There seems to be a new Trojan horse or phishing scam daily, yet cybersecurity and IT teams remain up to the challenge of familiarizing themselves with new threats. Polymorphic malware is on the rise, but it has existed for some time. What does artificial intelligence (AI) have to do with it, and how does it change the game for experts?
What is polymorphic malware?
Polymorphic malware alters a program’s code as it embeds itself into its target. It can take the form of a virus, bot and anything in between. Another method, metamorphic malware, performs similarly. However, polymorphic variants use a variable encryption key, whereas the latter does not. This is what gives this attack type its name — it constantly changes its appearance and signature, which makes it harder to isolate.
The anatomy of polymorphic malware is straightforward despite its ever-changing qualities. It has malicious code that changes shape. This is accompanied by another static code that perpetually encrypts and decrypts the malicious portion. When analysts try to find polymorphic code, they look for this unchanging aspect of the code to locate the shifting sections.
What are some modern examples of polymorphic malware?
- VIRLOCK: Infected cloud storage and connected apps by converting affected files into polymorphic malware
- URSNIF: Found its way into machines through phishing emails and malicious links
- VOBFUS: Duplicated itself on removable peripherals connected to affected hardware
How has generative AI changed the landscape?
AI in generative formats is the ideal place for polymorphic malware to flourish. AI threats are a critical concern in cybersecurity, especially when instances of tainted code have appeared from the average prompt. Amateur coders and professionals alike might expose themselves to malware if they leave what the AI generates unverified.
While AI has frequently helped generate benign code, in 2023 experts discovered it was possible to create polymorphic malware within ChatGPT. Researchers found ways to prompt the generative AI without explicitly asking for malicious content. With creative inputs, they could generate many mutations of the harmful output with little resistance.
The testing made people realize it was simple to disguise exploitative and dangerous prompts if delivered in an unusual order or by asking for code in an unintuitive combination. Other researchers took this a step further and created a proof of concept called BlackMamba to reveal how generative AI promotes polymorphic malware spread.
BlackMamba communicates with OpenAI’s API in a way that makes it hard to detect its intentions. Then, it generates a keylogger to poison the targeted user’s keystrokes in an unexpected place — Microsoft Teams. This was the application testers used to see how easy it would be to extract information through messaging sources, and it was successful without setting off any alerts. The proof of concept shows how cybercriminals could create an automated cycle of polymorphic malware output.

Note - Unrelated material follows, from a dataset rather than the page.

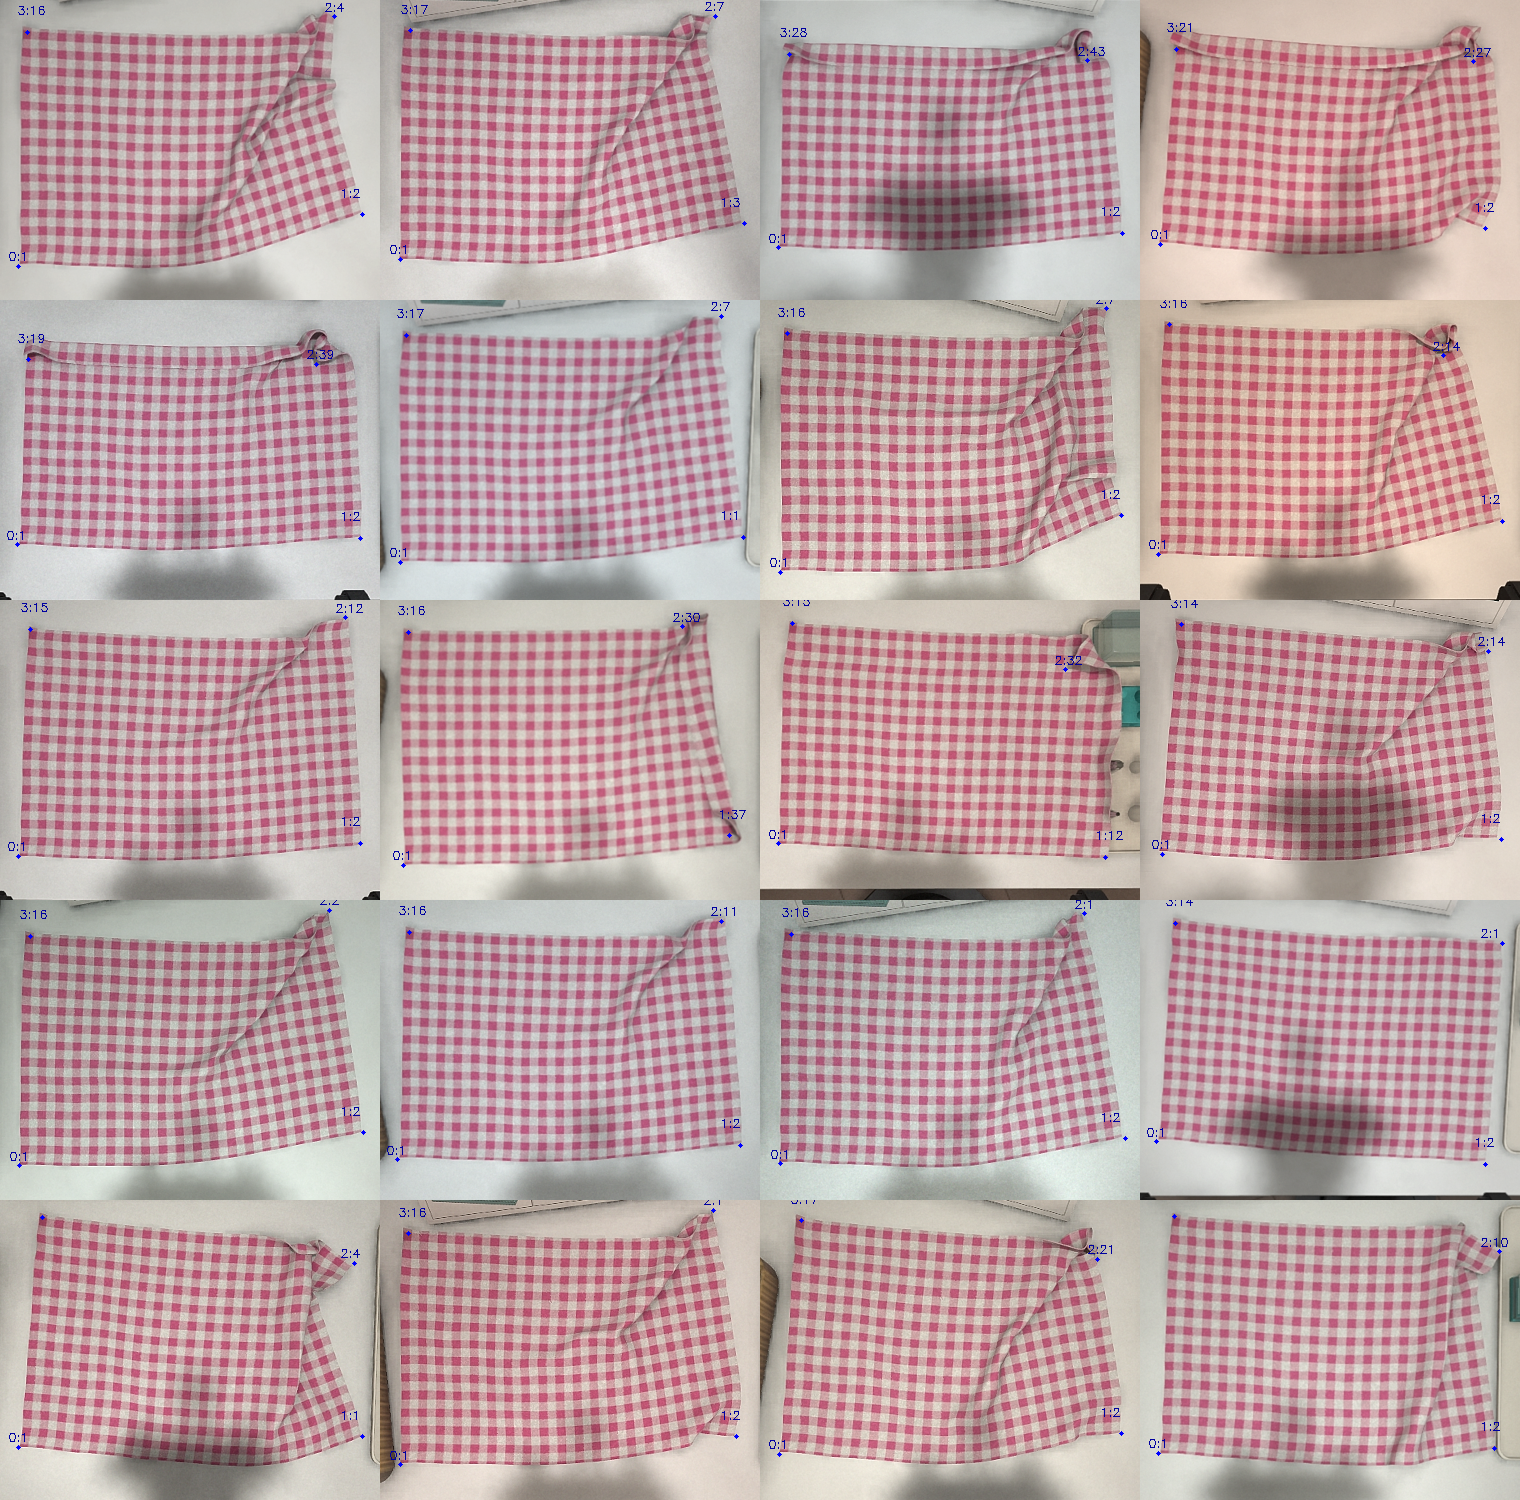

How can analysts defend against polymorphic malware?
Analysts can respond to polymorphic malware with common defensive strategies and a few more curated for this specific threat variant.
Use malware detection tools
Different software is available to help automate incident response and malware detection. Typically, they have three analysis tools, including static, dynamic and hybrid versions. Each has a specialty, including scrubbing filenames or reverse-engineering malicious software. Many programs offer behavior-based detection identification, scanning users and their interactions to find anomalies the software could deem curious.
Employ least-privilege and zero-trust architecture (ZTA)
ZTA often incorporates least-privilege practices to minimize access to secure networks. The ZTA mentality that no unauthorized user should have immediate entry is amplified by practical strategies, such as role-based controls, to limit people in what data they have access to. Business-critical systems and sensitive information must stay behind digital doors with only a handful or a single person with the key.
Leverage endpoint detection and response (EDR)
EDR analyzes specific devices, or the endpoints, in real time. EDR provides constant monitoring, identifying threat types and their frequencies. It keeps records of each attempt in secure logs so analysts can research each instance. EDR expands the team’s awareness of attack scopes and varieties.
Maintain updates
Many breaches occur because hackers find backdoors and vulnerabilities in antiquated software or neglected systems. Around 91% of companies have vulnerable applications, and 57% of those issues are never fixed.
Teams should regularly update as many assets as possible so they have the best chance of staying secure against polymorphic malware. Teams can also research third-party providers to see what they are doing to service their products and if it is enough to meet the security standards of the users.
Adapting to adaptive malware
Polymorphic malware is resourceful and malleable, changing with its environment to permeate as much into a system as possible. However, analysts and organizations must be equally savvy against these threats. Especially with generative AI, they will only become sneakier and more difficult to recover from if they find a vulnerability. Begin implementing measures today to defend against these unique threats before one appears as a surprise.